The star of her own daytime TV talk show, DeGeneres earned an Emmy nomination for her first Oscar hosting stint in 2007 although some critics complained she was too playful for the traditional decorum of the Academy Awards.

But DeGeneres showed she was apparently unfazed by such criticism, foraying into the audience again on several occasions on Sunday.

She handed a faux consolation prize - a pair of lottery tickets - to supporting actor nominee Bradley Cooper; took a "selfie" snapshot with a group of nominees that was swiftly re-tweeted more than 1 million times; and even ushered a pizza delivery guy into the auditorium to hand out slices to the stars, then called on producer Harvey Weinstein to pay the tip.

"No pressure, only a billion people are watching, whatever you feel is right," she shouted.

While mostly veering away from the ribald streak that marked Seth MacFarlane's widely panned stint as emcee last year, DeGeneres showed she was not above making fun of the movie industry's biggest stars.

She zeroed in on supporting actress nominee, and last year's best actress winner, Jennifer Lawrence, recalling that the star famously tripped on the stairs to the stage on her way to accepting her Oscar in 2013.

DeGeneres also alluded to how Lawrence, 23, nominated for her role in "American Hustle," stumbled again on the red carpet on Sunday.

"If you win tonight, I think we should bring you the Oscar," DeGeneres dead-panned, as the audience, including Lawrence, erupted in laughter.

Turning to June Squibb, whom she noted was the oldest performer ever nominated for an acting Oscar at age 84, DeGeneres congratulated Squibb for her role in "Nebraska." She then raised her voice to directly address Squibb as if the nominee were hard of hearing, saying, "I'm telling everyone that you were wonderful in 'Nebraska.'"

She joked that long-haired actor Jared Leto, a candidate for best supporting actor for his role as a transgender woman in "Dallas Buyers Club," was "the prettiest" nominee of the evening. Moments later, Leto was declared the night's first winner.

LIZA MINNELLI

But in perhaps her most cutting jab of the night, DeGeneres recognized the presence in the audience of veteran actress-singer and Oscar winner Liza Minnelli by calling attention to "one of the most amazing Liza Minnelli impersonators I have ever seen in my life."

As the camera cut to Minnelli, and back to DeGeneres, the host added, "Good job, sir."

Minnelli, 67, who was honored later in the evening in a tribute to her mother's movie, "The Wizard of Oz," lit up social media site Twitter on red carpet earlier on Sunday, looking shaky, with a blue streak in her hair, and apparently bra-less under her blue silk pants suit.

In another pithy moment, DeGeneres declared two possible scenarios for the final outcome of the Oscar race: "Possibility No. 1, '12 Years a Slave' wins best picture.
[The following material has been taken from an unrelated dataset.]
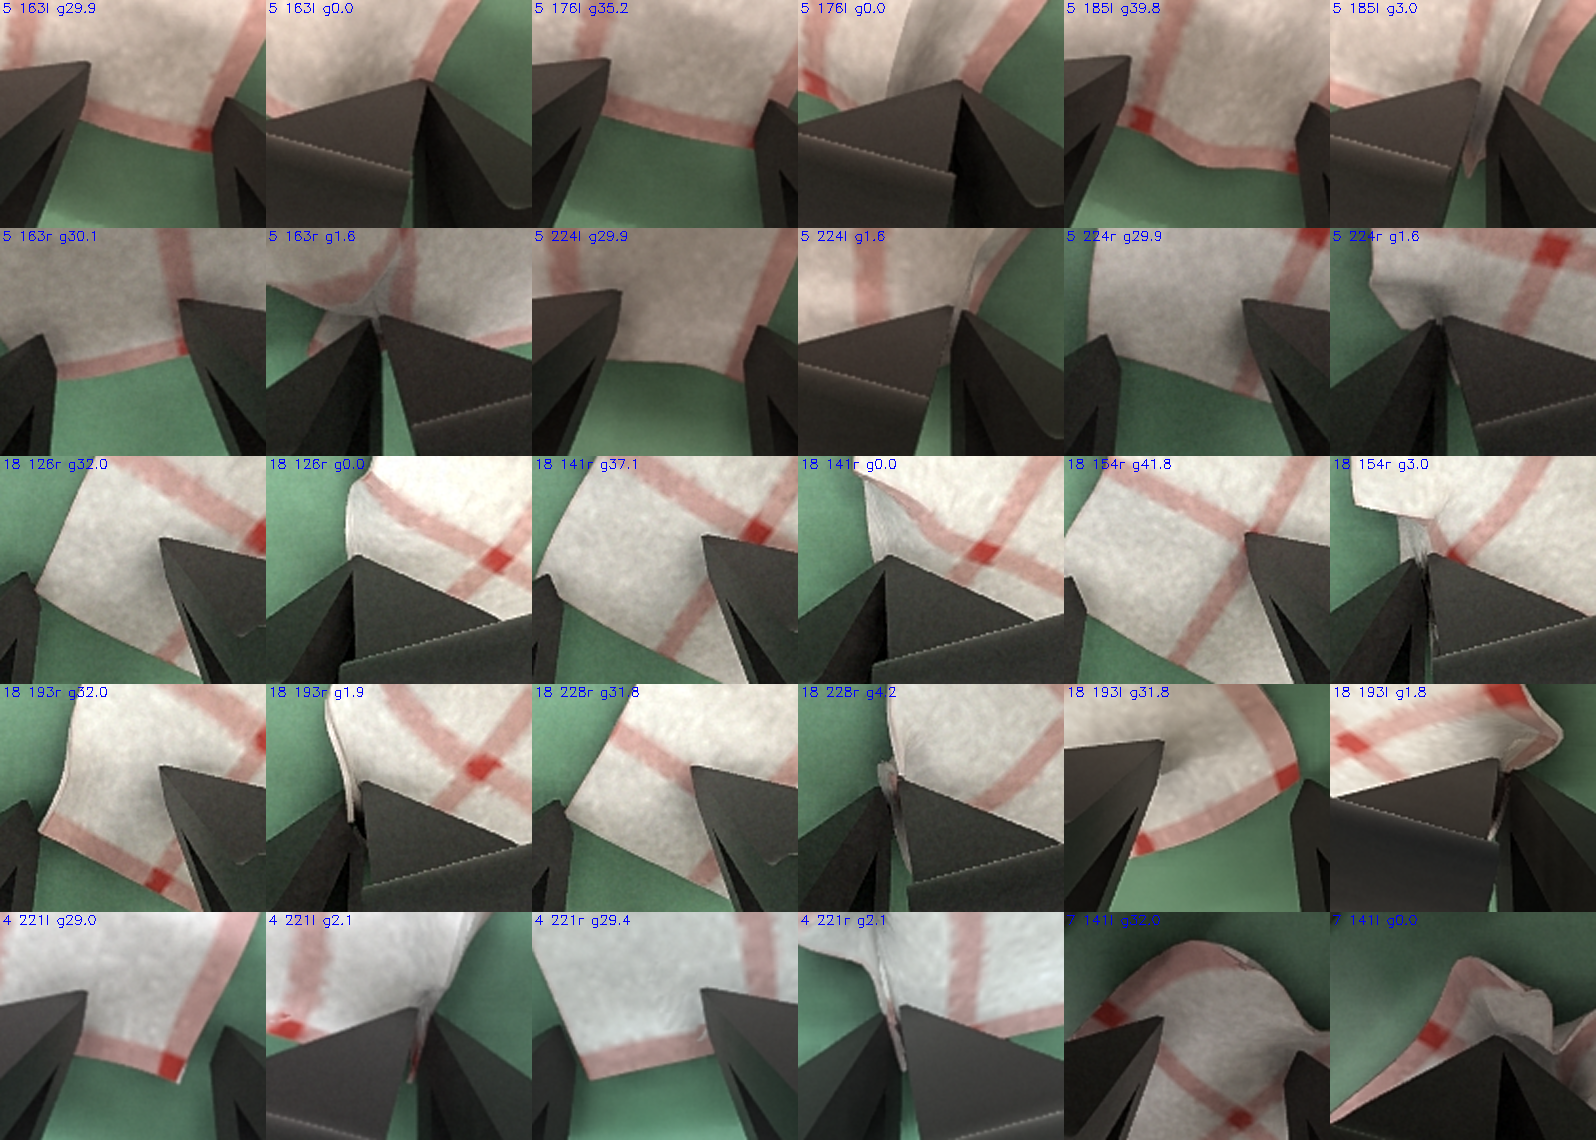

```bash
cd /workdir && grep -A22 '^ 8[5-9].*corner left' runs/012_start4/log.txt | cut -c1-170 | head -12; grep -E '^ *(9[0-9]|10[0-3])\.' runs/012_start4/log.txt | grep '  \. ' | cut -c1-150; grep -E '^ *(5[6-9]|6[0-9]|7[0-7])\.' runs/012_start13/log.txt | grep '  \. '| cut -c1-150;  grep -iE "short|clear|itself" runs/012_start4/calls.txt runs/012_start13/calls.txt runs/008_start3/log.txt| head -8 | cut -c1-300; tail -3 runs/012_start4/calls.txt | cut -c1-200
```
Possibility No. 2, you're all racists."

Her most sexually explicit gag of the night came when she referred obliquely to Jonah Hill's masturbation scene in the film "The Wolf of Wall Street" and her own sexual orientation.

"You showed us something in that film that I have not seen for a very, very long time," she told Hill, adding, "Get it?" as the laughter faded.

DeGeneres, 56, made broadcast history in 1997 as the first openly gay lead character on U.S. prime-time television. She made her debut as an Oscar host in 2007, becoming only the second women to fly solo as emcee, after Whoopi Goldberg.

Her second turn as Oscar emcee comes a year after MacFarlane, the creator of the animated sitcom "Family Guy," drew critical groans for a provocative performance that included jokes often aimed at the biggest stars in attendance and a musical tribute to female frontal nudity called "We Saw Your Boobs."